The World of Bluegrass event is underway in Raleigh. It's the first year the five-day convention has come to the Triangle after having a home in Nashville for eight years, and it's a place for musicians, agents and music lovers to hear the best of Bluegrass every year.
ERIC HODGE: Craig Havighurst is here to talk about the World of Bluegrass. He's a music journalist who has worked for NPR and the Wall Street Journal. He now produces a weekly music roots show from Nashville, and he's a board member of the International Bluegrass Music Association, which puts on the festival every year. Good morning, Craig.
CRAIG HAVIGHURST: Hi, Eric. Good morning.
HODGE: I wonder if you can tell us, what is the World of Bluegrass for somebody who might not know?
HAVIGHURST: It's just the blanket name that IBMA gave to its convention when it launched it in 1990, when it started in Owensboro, Kentucky. It overarched a variety of things that included the classic collegial meet-and-greets, expos and seminars, and also showcases where hand-picked bands - bands picked by IBMA for various reasons - got to perform in a performance environment for talent buyers. It's grown and evolved, but it still holds that name.
HODGE: Why the move from Nashville to Raleigh? How did that come about?

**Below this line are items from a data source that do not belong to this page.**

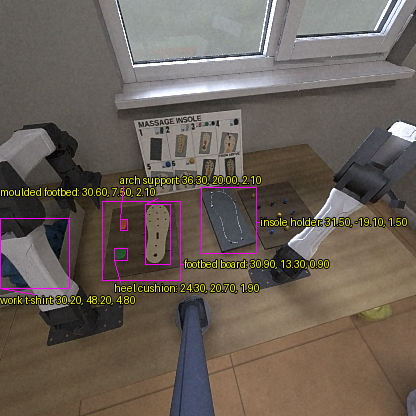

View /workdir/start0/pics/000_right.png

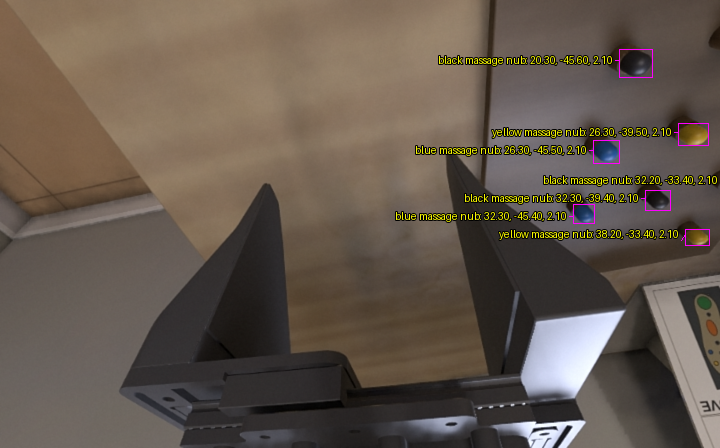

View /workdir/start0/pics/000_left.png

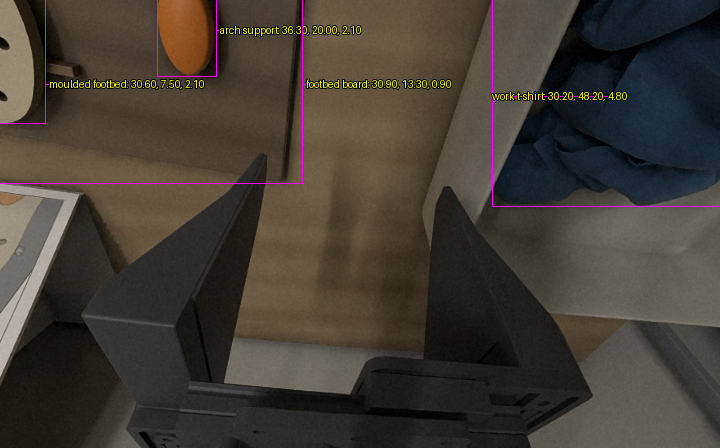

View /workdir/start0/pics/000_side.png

HAVIGHURST: Well, World of Bluegrass has had four homes. It went from Owensboro to Louisville when it needed to get bigger, then it came to Nashville when it needed to get bigger still. Also, it felt right to come to the hub of where the bluegrass business was and where the Ryman Auditorium was, the place where bluegrass had virtually been born on the Grand Ole Opry stage in 1945 and '46. After eight years in Nashville, the venue began to not seem quite right. The atmosphere never kind of clicked for a lot of us. I think that there was just a general desire for a refresh. This is the first World of Bluegrass that will be in the last great bluegrass state. It's been in Kentucky and Tennessee, and North Carolina fits in the triangle of original states of bluegrass as well as any other, so it's appropriate, too.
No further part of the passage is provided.